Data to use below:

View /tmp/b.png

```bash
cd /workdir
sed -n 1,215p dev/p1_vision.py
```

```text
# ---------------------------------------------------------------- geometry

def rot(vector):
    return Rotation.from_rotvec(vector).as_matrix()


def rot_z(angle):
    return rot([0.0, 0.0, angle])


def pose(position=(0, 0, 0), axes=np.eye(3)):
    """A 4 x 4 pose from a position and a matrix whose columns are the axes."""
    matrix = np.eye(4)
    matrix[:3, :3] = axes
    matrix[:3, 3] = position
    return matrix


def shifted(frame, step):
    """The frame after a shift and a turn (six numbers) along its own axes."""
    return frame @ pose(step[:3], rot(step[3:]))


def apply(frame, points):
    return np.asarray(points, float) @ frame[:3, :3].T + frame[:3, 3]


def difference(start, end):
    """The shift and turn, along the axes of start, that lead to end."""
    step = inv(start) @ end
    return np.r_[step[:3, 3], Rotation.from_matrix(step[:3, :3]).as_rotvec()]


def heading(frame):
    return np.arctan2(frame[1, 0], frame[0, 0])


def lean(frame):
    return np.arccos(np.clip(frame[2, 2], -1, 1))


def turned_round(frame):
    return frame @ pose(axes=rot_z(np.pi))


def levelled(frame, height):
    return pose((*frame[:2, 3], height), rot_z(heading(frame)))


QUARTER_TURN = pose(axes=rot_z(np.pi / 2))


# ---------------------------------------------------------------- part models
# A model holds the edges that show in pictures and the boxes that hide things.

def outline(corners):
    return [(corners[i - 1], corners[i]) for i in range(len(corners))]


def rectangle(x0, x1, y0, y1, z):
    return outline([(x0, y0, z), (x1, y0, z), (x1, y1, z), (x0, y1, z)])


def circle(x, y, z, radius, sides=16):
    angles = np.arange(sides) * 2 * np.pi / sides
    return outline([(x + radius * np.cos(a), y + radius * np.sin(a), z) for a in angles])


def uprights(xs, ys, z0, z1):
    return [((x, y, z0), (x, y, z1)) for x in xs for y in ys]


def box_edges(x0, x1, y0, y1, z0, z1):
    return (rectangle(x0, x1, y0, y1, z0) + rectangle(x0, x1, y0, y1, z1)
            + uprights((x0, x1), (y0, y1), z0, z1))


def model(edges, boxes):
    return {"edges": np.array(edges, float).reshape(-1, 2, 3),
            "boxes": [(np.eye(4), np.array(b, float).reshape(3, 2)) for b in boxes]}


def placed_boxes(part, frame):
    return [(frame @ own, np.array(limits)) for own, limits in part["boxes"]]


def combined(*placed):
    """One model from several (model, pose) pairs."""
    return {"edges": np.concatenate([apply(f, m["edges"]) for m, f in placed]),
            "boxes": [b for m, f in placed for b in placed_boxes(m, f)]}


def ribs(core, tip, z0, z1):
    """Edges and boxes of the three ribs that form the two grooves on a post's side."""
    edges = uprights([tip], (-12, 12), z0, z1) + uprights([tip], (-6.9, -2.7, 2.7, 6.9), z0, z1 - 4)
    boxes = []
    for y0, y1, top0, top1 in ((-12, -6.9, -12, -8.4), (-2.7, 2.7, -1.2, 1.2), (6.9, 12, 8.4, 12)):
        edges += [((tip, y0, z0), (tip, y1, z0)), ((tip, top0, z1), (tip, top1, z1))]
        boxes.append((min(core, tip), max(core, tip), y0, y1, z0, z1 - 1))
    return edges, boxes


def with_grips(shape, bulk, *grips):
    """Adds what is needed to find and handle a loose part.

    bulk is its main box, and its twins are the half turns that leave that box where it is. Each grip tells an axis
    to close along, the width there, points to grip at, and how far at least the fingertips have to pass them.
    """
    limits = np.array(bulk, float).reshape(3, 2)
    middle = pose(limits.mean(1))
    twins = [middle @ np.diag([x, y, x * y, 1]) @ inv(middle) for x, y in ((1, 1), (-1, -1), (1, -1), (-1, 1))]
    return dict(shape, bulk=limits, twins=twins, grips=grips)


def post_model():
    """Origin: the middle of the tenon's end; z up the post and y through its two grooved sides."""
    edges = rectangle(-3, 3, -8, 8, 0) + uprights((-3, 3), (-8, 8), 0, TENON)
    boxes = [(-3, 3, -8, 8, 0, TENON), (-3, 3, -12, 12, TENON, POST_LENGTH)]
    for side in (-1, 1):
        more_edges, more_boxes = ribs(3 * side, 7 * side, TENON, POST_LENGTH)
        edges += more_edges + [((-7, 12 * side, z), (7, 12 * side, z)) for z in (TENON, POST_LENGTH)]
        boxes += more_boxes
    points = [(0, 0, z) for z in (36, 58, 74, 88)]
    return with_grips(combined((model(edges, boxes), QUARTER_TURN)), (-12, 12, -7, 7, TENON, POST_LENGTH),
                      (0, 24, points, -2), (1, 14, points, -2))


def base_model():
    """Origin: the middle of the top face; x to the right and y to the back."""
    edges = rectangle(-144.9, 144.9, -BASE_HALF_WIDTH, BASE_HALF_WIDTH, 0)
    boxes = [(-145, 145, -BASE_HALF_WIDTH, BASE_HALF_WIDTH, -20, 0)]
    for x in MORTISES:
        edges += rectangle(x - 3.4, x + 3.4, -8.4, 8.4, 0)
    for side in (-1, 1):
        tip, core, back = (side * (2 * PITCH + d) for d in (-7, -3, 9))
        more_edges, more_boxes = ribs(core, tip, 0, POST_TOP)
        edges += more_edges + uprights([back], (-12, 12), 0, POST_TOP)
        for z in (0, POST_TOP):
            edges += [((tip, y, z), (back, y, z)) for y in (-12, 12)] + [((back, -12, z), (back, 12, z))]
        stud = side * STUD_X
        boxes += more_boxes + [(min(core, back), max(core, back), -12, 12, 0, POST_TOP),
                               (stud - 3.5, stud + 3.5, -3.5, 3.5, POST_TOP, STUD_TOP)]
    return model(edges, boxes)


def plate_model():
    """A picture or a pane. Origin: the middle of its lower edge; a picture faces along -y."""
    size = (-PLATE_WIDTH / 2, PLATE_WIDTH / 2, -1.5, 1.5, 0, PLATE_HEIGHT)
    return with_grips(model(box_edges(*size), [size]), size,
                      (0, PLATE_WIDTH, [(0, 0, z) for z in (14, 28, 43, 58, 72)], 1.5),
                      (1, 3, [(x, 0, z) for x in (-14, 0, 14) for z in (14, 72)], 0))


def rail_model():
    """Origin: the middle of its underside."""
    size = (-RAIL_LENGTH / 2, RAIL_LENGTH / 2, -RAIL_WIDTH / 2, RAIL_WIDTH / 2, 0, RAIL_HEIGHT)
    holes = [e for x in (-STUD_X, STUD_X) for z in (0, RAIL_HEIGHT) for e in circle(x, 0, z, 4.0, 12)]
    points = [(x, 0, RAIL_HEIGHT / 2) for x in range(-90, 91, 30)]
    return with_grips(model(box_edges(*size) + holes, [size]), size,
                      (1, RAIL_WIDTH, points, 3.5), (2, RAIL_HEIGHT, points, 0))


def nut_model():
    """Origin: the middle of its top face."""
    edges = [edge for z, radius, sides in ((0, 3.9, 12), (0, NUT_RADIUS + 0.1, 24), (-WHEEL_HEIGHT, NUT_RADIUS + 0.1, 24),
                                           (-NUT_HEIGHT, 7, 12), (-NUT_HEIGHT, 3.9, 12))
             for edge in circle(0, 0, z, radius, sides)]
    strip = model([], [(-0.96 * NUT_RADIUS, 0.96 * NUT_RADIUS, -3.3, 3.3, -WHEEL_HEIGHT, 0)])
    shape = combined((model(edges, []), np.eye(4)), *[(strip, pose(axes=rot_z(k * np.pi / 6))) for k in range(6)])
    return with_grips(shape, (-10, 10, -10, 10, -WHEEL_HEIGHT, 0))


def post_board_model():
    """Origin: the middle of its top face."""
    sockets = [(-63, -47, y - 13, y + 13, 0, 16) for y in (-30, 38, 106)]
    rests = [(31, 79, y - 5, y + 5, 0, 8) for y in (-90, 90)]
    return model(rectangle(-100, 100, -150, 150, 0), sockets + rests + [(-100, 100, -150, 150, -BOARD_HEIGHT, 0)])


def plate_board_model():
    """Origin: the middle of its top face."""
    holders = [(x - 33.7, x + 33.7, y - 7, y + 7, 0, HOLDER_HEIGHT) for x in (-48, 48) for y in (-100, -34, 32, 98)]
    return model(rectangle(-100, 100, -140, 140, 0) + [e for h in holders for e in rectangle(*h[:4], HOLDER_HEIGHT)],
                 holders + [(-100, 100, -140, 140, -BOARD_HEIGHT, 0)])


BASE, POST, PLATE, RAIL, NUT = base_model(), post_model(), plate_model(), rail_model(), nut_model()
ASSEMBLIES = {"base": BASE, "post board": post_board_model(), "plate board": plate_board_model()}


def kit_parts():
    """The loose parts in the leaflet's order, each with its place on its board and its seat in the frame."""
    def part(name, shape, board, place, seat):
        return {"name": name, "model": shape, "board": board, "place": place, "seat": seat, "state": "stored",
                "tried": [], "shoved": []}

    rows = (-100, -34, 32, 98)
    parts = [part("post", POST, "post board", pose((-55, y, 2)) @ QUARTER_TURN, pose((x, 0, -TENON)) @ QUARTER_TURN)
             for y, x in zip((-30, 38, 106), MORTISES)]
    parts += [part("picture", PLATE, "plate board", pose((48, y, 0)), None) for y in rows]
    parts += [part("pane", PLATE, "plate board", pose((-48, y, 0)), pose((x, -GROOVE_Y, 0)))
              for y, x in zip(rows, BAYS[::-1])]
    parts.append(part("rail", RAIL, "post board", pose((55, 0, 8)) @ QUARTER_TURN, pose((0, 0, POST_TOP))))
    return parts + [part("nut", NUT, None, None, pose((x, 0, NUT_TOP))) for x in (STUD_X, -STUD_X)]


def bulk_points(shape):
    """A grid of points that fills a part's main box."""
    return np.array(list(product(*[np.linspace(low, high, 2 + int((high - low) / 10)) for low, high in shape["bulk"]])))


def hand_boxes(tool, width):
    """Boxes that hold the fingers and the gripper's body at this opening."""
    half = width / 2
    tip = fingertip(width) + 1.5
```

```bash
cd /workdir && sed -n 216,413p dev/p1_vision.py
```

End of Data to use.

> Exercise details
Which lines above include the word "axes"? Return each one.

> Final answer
def pose(position=(0, 0, 0), axes=np.eye(3)):
    """A 4 x 4 pose from a position and a matrix whose columns are the axes."""
    matrix[:3, :3] = axes
    """The frame after a shift and a turn (six numbers) along its own axes."""
    """The shift and turn, along the axes of start, that lead to end."""
    return frame @ pose(axes=rot_z(np.pi))
QUARTER_TURN = pose(axes=rot_z(np.pi / 2))
    shape = combined((model(edges, []), np.eye(4)), *[(strip, pose(axes=rot_z(k * np.pi / 6))) for k in range(6)])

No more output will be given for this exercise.